Embora não se possa afirmar com segurança – já que
não nos é dado o privilégio de conhecer, sequer, nossas mais íntimas intenções,
quanto mais a dos outros – tenho a intuição de que nem as piores feras humanas,
os homens mais sanguinários e maus, estão satisfeitos com essa condição.
Tudo indica que, na verdade, querem ser justos e
bons e sonham em ser amados, como qualquer pessoa normal. São, porém,
atropelados pelas circunstâncias, pelas deficiências (ou ausência) de educação,
por taras congênitas que escapam ao seu controle e vontade, por infâncias
infelizes em lares violentos e desestruturados, pela influência do meio em que
nasceram e cresceram etc.etc.etc.
Creio, piamente, na bondade latente do homem. Alguns
optam apenas por ela e se tornam admirados e amados por gerações e gerações.
Outros, talvez a maioria, acabam por se deixar abater pelas circunstâncias e
acumulam ódios, ressentimentos, mágoas e espírito de vingança contra a
sociedade que, em suas mentes doentias, é a fonte de todos os seus males.
Conversei com vários marginais – tidos e havidos
como bandidos irrecuperáveis, sanguinárias e impiedosas feras humanas – e
senti, em todos eles, sem nenhuma exceção (posto que em intensidades diversas)
que seu sonho supremo na vida (para eles fantasioso e irrealizável) era o de
serem amados e admirados por alguém (não importa quem), embora nenhum admitisse
culpa por seus atos horrendos e criminosos.
John Steinbeck escreveu a respeito, no livro “A
Leste do Éden” e constatou: “Na incerteza, estou convencido de que, por baixo
de suas camadas superiores de fragilidade, os homens querem ser bons e querem
ser amados. Na verdade, a maioria dos vícios é uma tentativa de atalho para o
amor.
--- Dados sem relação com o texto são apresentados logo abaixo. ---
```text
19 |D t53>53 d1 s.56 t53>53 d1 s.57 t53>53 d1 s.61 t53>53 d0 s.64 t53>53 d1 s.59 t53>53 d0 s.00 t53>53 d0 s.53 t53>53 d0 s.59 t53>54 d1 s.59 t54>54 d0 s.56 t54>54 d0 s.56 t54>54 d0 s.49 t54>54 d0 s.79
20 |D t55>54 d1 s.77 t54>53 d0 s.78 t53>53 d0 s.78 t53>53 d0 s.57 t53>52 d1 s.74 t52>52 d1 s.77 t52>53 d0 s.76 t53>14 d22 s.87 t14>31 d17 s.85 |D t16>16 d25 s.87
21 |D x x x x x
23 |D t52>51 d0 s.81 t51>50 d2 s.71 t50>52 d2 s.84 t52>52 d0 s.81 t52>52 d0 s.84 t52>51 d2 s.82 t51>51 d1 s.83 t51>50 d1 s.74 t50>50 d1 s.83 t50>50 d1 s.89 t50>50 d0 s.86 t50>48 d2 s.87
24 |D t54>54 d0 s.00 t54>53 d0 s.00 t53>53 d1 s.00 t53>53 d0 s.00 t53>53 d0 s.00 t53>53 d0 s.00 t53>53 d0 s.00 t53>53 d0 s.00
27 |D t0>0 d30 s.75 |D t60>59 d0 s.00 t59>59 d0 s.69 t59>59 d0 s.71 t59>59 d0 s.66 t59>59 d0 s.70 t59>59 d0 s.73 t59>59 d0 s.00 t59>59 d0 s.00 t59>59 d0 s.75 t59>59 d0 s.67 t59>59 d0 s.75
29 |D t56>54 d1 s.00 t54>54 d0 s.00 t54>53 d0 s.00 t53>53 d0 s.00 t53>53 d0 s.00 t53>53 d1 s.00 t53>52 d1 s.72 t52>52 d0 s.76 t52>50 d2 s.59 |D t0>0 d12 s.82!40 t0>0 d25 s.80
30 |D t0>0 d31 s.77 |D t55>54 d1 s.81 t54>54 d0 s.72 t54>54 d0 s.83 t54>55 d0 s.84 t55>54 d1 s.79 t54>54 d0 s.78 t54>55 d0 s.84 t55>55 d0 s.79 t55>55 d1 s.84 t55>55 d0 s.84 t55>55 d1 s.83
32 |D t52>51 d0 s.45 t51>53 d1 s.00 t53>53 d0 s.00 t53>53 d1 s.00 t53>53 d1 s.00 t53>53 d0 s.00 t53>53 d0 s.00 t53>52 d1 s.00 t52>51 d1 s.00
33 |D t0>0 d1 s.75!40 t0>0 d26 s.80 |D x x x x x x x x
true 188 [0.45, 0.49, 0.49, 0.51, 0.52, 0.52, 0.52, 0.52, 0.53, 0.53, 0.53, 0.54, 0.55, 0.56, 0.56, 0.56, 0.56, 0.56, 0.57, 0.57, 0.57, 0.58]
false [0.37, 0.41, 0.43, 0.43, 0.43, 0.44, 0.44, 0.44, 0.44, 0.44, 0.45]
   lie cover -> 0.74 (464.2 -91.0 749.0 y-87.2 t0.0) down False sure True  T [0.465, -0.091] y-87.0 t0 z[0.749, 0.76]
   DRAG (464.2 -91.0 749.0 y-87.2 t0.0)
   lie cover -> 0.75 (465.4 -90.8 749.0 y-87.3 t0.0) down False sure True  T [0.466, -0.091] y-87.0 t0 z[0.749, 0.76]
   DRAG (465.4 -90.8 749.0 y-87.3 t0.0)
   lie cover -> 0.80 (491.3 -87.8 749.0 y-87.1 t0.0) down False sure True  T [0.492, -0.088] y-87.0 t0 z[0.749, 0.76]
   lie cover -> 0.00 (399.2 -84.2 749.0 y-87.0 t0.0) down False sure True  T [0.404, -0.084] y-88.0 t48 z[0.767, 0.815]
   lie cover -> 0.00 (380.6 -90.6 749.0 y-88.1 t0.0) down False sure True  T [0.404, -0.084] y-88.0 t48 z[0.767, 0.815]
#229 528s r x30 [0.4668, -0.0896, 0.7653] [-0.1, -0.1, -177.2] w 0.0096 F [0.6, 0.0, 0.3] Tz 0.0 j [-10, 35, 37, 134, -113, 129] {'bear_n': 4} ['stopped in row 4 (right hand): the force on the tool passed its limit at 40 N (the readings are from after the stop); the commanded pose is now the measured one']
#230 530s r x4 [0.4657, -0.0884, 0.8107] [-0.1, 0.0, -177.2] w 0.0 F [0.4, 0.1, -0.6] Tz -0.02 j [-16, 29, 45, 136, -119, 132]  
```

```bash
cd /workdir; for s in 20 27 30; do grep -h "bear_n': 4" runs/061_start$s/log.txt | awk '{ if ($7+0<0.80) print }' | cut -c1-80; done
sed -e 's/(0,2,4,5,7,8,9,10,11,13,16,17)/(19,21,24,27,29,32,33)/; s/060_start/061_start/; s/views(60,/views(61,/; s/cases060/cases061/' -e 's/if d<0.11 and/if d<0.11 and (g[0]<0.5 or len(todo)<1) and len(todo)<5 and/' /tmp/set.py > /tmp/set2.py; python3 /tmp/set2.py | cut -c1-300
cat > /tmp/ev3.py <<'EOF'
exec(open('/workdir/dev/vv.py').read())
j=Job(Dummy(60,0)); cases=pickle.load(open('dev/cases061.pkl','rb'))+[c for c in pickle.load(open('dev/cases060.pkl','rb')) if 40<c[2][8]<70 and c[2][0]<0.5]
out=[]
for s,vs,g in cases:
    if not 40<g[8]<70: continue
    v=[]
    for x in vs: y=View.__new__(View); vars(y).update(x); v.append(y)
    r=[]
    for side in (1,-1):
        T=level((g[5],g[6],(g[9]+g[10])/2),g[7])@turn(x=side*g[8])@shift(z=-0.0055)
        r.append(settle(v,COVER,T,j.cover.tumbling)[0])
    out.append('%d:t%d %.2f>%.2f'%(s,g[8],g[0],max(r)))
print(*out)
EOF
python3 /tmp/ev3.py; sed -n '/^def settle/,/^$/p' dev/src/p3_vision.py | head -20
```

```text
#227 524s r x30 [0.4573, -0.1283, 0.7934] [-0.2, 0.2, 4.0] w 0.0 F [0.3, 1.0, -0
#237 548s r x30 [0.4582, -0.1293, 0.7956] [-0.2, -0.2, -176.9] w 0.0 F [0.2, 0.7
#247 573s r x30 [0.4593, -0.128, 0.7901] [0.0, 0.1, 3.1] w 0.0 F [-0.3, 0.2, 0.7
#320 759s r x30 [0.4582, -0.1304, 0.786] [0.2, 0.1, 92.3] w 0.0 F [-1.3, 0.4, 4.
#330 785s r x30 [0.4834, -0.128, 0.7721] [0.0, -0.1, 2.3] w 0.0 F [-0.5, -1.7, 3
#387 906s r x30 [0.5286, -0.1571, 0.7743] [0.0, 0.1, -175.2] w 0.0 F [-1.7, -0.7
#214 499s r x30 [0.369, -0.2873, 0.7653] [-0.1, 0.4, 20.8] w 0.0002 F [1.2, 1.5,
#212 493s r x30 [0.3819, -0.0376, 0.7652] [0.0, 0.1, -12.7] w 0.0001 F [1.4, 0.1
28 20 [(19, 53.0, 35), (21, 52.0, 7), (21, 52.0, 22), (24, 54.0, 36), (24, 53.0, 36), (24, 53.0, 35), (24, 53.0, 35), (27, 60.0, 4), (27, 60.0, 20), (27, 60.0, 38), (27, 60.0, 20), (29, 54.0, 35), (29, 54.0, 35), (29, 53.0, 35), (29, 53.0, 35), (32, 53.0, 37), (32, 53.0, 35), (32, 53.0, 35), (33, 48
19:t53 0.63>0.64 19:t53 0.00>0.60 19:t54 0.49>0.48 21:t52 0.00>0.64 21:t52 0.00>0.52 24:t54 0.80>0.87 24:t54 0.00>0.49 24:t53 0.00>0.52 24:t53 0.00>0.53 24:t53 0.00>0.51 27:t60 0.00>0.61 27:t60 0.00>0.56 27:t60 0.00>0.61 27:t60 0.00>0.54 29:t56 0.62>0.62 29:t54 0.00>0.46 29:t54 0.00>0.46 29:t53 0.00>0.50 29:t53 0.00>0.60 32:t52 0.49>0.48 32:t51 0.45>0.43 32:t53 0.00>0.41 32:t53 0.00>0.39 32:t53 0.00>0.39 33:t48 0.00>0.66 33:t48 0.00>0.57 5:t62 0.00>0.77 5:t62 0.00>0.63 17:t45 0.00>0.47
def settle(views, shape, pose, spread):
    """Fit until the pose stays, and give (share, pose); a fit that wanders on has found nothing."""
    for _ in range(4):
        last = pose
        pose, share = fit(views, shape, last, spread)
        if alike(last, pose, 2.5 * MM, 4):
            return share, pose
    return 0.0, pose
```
Quando um homem morre, não importa qual tenha sido seu talento,
influência e gênio, sua vida foi um fracasso se morreu sem amor; sua morte é um
frio horror”.
Também estou convicto disso, pelas observações que
tive a oportunidade de fazer ao longo dos anos. Se são exatas, ou não, claro,
não tenho a menor condição de assegurar. Mas a intuição me sussurra que são
corretíssimas. E confio nela para extrair minhas conclusões do que observo.